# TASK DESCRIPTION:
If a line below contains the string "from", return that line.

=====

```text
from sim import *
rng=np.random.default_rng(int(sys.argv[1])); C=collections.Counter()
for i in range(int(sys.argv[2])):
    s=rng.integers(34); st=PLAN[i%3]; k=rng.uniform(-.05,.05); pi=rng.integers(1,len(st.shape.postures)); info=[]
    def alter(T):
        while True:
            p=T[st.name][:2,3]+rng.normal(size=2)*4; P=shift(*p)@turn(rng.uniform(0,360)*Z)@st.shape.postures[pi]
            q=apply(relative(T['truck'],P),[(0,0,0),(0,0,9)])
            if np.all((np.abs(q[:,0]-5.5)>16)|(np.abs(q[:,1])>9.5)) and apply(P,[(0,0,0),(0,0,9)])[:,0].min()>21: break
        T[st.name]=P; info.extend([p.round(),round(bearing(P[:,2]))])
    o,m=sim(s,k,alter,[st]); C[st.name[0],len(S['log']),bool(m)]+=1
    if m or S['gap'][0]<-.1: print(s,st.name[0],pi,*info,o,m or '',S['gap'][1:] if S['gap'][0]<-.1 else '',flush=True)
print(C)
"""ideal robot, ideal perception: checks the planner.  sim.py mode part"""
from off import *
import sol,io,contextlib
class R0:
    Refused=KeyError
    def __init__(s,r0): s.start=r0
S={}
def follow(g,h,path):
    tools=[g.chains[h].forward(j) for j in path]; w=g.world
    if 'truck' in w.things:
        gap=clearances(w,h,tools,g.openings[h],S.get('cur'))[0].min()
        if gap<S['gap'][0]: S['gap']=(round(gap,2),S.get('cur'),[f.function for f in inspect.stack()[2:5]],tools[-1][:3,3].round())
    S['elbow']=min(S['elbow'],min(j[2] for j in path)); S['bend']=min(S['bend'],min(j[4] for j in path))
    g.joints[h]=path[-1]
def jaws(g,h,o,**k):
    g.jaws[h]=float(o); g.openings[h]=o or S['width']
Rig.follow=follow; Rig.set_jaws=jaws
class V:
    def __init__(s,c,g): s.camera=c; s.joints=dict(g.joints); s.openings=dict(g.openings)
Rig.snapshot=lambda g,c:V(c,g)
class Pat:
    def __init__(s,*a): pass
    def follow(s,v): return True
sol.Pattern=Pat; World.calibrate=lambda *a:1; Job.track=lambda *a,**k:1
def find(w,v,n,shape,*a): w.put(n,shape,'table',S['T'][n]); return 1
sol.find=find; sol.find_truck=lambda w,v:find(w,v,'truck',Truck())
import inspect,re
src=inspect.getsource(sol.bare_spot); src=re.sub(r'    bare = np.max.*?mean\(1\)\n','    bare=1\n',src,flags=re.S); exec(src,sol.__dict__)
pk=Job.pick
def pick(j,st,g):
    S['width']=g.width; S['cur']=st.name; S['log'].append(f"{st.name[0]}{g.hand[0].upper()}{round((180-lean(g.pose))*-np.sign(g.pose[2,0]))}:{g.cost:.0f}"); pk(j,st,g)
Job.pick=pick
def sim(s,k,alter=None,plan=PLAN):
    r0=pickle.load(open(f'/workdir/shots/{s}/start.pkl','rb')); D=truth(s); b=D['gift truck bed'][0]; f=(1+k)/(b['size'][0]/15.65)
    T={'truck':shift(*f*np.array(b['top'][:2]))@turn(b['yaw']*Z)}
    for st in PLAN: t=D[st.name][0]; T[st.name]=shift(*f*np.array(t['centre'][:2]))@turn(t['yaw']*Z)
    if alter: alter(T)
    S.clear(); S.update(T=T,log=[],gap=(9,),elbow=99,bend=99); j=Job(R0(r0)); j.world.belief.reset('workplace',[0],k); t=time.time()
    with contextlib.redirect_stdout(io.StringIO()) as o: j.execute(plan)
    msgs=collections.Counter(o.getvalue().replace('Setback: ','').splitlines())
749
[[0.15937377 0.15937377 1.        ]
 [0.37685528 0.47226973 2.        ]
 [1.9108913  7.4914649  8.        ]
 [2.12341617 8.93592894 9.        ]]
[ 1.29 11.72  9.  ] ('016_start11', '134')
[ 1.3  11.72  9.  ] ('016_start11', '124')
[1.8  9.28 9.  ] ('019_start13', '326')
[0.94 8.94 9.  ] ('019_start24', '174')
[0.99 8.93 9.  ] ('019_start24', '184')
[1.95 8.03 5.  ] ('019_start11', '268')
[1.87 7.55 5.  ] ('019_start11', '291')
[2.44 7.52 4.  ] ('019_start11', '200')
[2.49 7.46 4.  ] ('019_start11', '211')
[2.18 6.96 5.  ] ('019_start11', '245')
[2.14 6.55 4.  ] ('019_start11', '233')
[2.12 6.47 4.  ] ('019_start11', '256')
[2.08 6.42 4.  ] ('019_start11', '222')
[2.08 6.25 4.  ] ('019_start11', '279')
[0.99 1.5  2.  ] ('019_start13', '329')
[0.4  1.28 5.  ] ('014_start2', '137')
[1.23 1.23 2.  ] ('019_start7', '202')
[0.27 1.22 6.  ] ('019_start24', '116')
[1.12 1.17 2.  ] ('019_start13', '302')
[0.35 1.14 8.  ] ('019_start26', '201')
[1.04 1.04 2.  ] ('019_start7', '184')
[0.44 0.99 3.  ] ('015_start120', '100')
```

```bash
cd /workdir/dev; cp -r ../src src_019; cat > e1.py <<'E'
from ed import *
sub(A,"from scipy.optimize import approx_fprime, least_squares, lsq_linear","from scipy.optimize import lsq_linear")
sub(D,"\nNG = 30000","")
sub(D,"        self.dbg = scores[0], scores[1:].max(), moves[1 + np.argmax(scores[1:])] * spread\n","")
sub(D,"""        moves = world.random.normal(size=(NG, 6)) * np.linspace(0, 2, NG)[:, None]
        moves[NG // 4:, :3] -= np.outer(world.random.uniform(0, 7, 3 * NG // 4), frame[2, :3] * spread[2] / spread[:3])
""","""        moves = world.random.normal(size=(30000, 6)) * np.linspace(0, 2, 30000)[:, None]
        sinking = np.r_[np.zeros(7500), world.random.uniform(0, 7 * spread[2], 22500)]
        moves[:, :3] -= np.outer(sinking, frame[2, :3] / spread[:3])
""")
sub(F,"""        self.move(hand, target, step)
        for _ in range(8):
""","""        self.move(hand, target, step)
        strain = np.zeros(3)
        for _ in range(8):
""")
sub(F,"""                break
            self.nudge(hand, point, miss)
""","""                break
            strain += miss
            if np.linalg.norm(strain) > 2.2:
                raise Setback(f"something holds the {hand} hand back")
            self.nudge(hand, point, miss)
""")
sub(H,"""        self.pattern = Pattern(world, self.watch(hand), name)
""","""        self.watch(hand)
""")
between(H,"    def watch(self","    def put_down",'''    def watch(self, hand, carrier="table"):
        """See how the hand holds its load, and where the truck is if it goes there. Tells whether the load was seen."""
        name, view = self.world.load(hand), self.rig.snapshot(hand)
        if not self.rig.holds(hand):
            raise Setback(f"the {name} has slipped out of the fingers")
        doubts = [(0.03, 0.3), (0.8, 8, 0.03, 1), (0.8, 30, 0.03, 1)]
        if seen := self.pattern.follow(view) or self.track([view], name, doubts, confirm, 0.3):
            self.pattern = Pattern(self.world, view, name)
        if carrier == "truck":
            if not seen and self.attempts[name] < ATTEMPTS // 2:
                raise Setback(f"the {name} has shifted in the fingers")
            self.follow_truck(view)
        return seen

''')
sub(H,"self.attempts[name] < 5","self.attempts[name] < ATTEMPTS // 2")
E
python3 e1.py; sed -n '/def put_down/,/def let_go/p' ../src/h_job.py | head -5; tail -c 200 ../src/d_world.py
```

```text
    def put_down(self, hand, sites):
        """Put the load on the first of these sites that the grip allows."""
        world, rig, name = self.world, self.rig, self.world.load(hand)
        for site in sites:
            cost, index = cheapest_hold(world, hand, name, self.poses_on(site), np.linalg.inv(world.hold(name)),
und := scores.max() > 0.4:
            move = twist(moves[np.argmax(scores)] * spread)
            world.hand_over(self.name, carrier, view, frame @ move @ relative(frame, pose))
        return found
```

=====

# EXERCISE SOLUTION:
from sim import *
from off import *
from ed import *
sub(A,"from scipy.optimize import approx_fprime, least_squares, lsq_linear","from scipy.optimize import lsq_linear")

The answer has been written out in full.